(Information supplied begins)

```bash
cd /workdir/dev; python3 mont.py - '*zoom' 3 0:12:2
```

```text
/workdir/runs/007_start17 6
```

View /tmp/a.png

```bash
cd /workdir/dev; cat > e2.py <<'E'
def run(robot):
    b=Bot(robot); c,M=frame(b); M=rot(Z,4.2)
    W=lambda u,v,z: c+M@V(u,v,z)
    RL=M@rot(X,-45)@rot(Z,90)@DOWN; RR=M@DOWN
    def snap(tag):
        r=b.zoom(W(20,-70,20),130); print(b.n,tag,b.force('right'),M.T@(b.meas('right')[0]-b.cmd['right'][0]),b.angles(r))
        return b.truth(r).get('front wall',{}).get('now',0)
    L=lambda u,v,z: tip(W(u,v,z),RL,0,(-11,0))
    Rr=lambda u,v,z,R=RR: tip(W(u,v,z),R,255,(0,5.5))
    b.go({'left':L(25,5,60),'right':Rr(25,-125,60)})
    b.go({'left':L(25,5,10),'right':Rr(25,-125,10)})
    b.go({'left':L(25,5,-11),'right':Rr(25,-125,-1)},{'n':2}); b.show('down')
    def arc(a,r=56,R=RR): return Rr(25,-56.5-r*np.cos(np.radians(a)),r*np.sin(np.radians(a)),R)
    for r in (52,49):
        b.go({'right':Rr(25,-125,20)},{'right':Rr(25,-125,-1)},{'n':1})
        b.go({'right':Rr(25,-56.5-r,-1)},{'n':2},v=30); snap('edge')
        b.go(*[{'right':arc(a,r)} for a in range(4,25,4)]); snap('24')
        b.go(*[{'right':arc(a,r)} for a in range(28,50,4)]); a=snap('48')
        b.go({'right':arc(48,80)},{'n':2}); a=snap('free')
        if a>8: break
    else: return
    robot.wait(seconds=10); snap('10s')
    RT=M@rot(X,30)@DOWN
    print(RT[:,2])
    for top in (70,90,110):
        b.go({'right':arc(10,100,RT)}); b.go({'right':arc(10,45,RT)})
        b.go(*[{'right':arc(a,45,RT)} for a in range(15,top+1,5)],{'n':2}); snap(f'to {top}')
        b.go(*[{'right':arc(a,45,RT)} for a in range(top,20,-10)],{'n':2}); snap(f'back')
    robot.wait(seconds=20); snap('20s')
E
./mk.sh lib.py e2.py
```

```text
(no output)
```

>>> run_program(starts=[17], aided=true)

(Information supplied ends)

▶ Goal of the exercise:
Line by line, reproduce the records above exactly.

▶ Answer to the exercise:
```bash
cd /workdir/dev; python3 mont.py - '*zoom' 3 0:12:2
```

```text
/workdir/runs/007_start17 6
```

View /tmp/a.png

```bash
cd /workdir/dev; cat > e2.py <<'E'
def run(robot):
    b=Bot(robot); c,M=frame(b); M=rot(Z,4.2)
    W=lambda u,v,z: c+M@V(u,v,z)
    RL=M@rot(X,-45)@rot(Z,90)@DOWN; RR=M@DOWN
    def snap(tag):
        r=b.zoom(W(20,-70,20),130); print(b.n,tag,b.force('right'),M.T@(b.meas('right')[0]-b.cmd['right'][0]),b.angles(r))
        return b.truth(r).get('front wall',{}).get('now',0)
    L=lambda u,v,z: tip(W(u,v,z),RL,0,(-11,0))
    Rr=lambda u,v,z,R=RR: tip(W(u,v,z),R,255,(0,5.5))
    b.go({'left':L(25,5,60),'right':Rr(25,-125,60)})
    b.go({'left':L(25,5,10),'right':Rr(25,-125,10)})
    b.go({'left':L(25,5,-11),'right':Rr(25,-125,-1)},{'n':2}); b.show('down')
    def arc(a,r=56,R=RR): return Rr(25,-56.5-r*np.cos(np.radians(a)),r*np.sin(np.radians(a)),R)
    for r in (52,49):
        b.go({'right':Rr(25,-125,20)},{'right':Rr(25,-125,-1)},{'n':1})
        b.go({'right':Rr(25,-56.5-r,-1)},{'n':2},v=30); snap('edge')
        b.go(*[{'right':arc(a,r)} for a in range(4,25,4)]); snap('24')
        b.go(*[{'right':arc(a,r)} for a in range(28,50,4)]); a=snap('48')
        b.go({'right':arc(48,80)},{'n':2}); a=snap('free')
        if a>8: break
    else: return
    robot.wait(seconds=10); snap('10s')
    RT=M@rot(X,30)@DOWN
    print(RT[:,2])
    for top in (70,90,110):
        b.go({'right':arc(10,100,RT)}); b.go({'right':arc(10,45,RT)})
        b.go(*[{'right':arc(a,45,RT)} for a in range(15,top+1,5)],{'n':2}); snap(f'to {top}')
        b.go(*[{'right':arc(a,45,RT)} for a in range(top,20,-10)],{'n':2}); snap(f'back')
    robot.wait(seconds=20); snap('20s')
E
./mk.sh lib.py e2.py
```

```text
(no output)
```

>>> run_program(starts=[17], aided=true)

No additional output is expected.